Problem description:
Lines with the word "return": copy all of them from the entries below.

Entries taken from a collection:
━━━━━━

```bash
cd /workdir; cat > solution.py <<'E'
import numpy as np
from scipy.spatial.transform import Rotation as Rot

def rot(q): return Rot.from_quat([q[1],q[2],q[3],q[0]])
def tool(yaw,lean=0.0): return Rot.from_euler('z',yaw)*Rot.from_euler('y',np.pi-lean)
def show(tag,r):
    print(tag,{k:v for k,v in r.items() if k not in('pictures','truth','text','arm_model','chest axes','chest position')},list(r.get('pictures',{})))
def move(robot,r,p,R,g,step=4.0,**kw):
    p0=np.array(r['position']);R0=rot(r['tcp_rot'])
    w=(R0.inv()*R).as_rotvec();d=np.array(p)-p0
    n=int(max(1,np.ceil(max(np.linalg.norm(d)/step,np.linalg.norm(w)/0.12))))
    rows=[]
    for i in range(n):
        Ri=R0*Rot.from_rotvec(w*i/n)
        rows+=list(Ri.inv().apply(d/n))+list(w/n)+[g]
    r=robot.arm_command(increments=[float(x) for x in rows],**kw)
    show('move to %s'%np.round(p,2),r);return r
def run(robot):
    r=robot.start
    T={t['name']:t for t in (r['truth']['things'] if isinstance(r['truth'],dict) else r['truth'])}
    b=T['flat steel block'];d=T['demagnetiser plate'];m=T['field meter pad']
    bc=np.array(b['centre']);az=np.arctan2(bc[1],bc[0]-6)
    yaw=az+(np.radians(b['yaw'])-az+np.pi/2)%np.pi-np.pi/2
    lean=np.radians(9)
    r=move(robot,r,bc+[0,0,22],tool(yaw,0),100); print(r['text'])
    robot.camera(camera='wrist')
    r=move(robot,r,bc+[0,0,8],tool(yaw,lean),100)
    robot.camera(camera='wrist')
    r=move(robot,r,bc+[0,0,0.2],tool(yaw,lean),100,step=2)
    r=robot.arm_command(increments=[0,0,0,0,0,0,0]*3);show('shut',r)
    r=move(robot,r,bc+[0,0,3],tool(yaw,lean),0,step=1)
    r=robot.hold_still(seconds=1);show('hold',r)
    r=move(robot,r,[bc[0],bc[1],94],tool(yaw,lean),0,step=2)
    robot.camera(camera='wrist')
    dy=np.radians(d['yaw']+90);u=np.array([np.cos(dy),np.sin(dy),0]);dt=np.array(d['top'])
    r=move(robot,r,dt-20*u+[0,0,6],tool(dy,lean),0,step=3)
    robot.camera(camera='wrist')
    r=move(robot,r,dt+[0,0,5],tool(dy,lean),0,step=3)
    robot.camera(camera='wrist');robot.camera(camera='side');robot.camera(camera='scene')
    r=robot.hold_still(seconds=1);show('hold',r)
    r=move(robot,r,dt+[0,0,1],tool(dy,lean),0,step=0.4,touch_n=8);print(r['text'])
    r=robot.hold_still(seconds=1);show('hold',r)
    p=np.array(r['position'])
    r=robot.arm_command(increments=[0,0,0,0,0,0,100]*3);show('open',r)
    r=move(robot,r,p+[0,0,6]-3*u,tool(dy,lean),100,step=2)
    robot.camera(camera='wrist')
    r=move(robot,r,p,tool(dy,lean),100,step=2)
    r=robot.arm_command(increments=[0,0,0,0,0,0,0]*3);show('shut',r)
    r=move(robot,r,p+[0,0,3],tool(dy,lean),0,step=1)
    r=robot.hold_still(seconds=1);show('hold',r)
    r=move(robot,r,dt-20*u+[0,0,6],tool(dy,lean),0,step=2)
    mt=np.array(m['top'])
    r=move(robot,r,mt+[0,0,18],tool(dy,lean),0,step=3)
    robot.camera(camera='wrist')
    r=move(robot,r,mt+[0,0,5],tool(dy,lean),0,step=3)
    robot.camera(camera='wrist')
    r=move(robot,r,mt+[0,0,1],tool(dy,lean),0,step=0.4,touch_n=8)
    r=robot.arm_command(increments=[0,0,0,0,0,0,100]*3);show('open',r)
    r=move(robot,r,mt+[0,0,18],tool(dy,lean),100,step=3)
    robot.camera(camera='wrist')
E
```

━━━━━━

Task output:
def rot(q): return Rot.from_quat([q[1],q[2],q[3],q[0]])
def tool(yaw,lean=0.0): return Rot.from_euler('z',yaw)*Rot.from_euler('y',np.pi-lean)
    show('move to %s'%np.round(p,2),r);return r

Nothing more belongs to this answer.